The Wasp Factory by Iain Banks makes for one hellofa compelling read. I finished it in an evening - once started, I simply couldn't put it down.

Gothic horror isn't my taste but there's something about this ghastly, gruesome, twisted tale told by a sixteen-year-old psychopathic sadist that's so extreme a number of scenes could qualify as dark Monty Python sketches.

Since there's a bushel basket full of surprises after the first pages, I'll avoid spoilers by confining my observations to quotes taken from Chapter One -

"I jumped and slid down the slope of the dune into its shadow, then turned at the bottom to look back up at those small heads and bodies as they watched over the northern approaches to the island."

The small heads and bodies belong to animals such as rats, seagulls, rabbits and they are tied to "Sacrifice Poles" by narrator Frank Cauldhame who lives in isolation with his father on a small island over the bridge from a Scottish town. Recall I said Gothic horror back there.

"It crossed my mind that my father looked worried, but he was good at acting and perhaps that was just what he wanted me to think, so deep down I remained unconvinced."

Frank's father is what we might call titched in the head. Ever since Frank can remember his father has been obsessed with the dimensions - height, length, breadth, area, volume - of the various objects in their large old house. He continually demanded Frank go around room to room, recording all measurements in a book. Also, there was that time Dad even had Frank believe that the earth's shape wasn't a sphere but a Möbius strip.

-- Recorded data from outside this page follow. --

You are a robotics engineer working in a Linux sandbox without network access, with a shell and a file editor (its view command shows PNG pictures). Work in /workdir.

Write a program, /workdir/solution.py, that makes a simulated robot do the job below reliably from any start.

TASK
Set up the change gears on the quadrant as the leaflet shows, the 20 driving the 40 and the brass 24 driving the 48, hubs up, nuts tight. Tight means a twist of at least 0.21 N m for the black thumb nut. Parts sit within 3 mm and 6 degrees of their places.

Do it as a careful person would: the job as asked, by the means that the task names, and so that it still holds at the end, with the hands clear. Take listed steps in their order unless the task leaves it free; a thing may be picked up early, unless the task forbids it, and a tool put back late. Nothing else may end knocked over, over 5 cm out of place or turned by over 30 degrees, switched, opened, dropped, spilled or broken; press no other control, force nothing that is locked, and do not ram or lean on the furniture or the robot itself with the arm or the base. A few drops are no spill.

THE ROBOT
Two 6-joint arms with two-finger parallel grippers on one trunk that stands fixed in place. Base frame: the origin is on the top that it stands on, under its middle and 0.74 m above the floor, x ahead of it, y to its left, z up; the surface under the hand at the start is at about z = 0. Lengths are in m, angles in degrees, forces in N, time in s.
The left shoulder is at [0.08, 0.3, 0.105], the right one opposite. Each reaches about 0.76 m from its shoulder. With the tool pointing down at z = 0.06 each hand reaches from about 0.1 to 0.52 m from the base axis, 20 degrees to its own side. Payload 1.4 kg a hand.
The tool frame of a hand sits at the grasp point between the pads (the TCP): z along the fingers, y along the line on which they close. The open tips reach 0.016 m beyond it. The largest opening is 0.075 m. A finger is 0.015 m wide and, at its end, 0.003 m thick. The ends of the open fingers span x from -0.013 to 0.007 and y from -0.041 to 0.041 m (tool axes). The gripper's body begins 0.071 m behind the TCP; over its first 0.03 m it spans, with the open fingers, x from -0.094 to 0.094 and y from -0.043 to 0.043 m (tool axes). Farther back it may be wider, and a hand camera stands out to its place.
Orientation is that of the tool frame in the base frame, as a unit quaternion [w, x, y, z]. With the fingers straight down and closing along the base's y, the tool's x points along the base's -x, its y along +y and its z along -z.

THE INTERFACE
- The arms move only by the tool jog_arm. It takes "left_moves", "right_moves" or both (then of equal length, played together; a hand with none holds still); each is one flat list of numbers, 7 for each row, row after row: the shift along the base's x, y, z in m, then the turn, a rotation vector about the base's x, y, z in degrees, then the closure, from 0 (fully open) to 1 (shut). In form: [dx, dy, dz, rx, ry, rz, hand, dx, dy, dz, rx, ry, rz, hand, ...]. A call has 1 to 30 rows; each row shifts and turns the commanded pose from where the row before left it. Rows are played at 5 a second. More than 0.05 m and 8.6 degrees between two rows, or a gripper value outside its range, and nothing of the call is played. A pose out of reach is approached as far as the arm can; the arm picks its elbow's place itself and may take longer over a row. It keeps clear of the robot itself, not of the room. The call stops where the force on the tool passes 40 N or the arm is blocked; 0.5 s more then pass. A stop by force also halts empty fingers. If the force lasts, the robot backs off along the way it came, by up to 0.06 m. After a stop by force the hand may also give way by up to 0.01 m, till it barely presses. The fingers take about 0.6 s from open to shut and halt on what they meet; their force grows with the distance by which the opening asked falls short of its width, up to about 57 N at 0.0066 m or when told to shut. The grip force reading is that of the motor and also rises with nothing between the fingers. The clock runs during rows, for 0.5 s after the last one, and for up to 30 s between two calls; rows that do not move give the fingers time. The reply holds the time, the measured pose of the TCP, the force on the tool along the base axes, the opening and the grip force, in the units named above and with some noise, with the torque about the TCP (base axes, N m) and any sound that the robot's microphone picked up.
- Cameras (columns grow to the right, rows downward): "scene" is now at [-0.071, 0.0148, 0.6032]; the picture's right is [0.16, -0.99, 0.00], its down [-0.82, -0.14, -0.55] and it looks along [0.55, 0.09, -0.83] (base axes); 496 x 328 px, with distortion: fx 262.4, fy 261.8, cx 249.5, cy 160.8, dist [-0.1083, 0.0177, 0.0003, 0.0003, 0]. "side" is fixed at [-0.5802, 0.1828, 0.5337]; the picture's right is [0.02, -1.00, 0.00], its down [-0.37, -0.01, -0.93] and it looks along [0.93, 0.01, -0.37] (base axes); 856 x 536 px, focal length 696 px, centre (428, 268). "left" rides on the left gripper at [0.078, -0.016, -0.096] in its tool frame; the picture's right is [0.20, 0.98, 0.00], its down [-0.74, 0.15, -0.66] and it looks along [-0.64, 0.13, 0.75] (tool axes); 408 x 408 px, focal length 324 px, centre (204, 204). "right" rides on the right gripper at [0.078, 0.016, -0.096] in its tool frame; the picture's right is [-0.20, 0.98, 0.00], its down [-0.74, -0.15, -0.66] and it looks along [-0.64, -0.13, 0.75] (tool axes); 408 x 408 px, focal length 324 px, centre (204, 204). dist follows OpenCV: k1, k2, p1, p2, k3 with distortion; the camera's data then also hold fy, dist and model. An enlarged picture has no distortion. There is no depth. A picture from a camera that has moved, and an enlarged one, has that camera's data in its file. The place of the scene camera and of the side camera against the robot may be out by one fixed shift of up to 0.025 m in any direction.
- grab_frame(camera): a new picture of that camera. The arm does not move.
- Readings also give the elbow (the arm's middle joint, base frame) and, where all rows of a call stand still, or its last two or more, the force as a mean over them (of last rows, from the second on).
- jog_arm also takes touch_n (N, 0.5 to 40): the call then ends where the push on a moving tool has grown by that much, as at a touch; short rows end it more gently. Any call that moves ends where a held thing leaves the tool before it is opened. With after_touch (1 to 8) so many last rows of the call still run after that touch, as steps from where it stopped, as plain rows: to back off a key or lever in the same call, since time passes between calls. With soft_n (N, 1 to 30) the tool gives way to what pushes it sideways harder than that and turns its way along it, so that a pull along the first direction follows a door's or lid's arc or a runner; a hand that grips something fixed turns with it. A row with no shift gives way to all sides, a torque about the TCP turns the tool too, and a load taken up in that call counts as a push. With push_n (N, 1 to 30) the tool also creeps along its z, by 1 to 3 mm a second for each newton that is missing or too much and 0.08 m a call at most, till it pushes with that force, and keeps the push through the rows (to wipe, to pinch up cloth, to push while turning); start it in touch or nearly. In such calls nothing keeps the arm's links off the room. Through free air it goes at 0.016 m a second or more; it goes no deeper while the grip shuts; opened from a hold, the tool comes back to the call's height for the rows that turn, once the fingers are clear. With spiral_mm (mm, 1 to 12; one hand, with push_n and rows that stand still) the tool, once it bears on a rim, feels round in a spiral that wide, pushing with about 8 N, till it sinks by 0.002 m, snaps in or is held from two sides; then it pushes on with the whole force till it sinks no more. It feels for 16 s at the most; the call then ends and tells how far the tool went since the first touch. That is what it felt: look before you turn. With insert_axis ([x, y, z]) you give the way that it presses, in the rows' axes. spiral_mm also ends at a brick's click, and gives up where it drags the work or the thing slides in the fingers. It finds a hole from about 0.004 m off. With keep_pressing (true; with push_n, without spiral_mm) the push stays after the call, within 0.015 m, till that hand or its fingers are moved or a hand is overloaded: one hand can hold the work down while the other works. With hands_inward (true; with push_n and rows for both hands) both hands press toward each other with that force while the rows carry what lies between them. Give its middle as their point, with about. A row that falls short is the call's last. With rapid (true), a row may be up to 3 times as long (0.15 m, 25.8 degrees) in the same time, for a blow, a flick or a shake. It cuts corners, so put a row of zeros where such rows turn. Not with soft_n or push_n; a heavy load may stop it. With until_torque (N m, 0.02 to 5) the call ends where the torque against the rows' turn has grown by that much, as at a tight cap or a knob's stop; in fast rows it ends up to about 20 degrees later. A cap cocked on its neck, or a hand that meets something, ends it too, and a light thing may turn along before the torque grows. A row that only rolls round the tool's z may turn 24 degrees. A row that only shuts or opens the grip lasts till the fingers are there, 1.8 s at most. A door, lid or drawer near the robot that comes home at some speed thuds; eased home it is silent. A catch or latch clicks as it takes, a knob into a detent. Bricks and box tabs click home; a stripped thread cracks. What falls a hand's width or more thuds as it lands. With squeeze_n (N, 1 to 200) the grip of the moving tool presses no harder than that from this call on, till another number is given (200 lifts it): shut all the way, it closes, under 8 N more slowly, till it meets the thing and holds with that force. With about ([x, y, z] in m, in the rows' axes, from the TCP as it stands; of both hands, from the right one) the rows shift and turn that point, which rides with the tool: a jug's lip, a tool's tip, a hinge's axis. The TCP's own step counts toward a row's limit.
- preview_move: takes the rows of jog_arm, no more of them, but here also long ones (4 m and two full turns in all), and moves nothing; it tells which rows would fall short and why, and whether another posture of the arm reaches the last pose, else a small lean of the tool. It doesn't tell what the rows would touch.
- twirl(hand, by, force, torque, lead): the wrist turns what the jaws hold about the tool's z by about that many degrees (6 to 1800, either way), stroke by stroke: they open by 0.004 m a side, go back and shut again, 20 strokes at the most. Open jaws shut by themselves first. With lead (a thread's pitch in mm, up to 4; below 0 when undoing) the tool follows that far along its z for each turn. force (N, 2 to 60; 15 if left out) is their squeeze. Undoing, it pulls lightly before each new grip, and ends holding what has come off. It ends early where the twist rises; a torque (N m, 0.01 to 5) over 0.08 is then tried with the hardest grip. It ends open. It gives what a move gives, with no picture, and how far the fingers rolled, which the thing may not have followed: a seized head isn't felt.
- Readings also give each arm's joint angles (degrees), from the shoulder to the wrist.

"Eric has escaped from the hospital. That was what Diggs came to tell us. They think he might head back here."

So Frank's father tells Frank during their evening meal. Eric, Frank's older brother, was sent to a mental hospital some years back. There's mention of Eric setting dogs on fire and stuffing worms in children's mouths. Frank's father goes on to tell Frank that he, Frank, should have been the one sent to be locked up in the hospital. Additionally, he tells Frank to keep out of sight of Diggs (the local police officer) - and for good reason: Frank's presence in this world has never been made official, that is, there are no records of Frank's birth.

"That stick is the symbol of the Factory's security. My father's leg, locked solid, has given me my sanctuary up in the warm space of the big loft, right at the top of the house where the junk and the rubbish are, where the dust moves and the sunlight slants and the Factory sits - silent, living and still."

The stick Frank mentions is the walking stick his Father uses to hobble around with. Due to his bad leg, Frank's father can't climb up to the loft where Frank keeps his Wasp Factory. The exact nature of the Wasp Factory isn't revealed in the beginning.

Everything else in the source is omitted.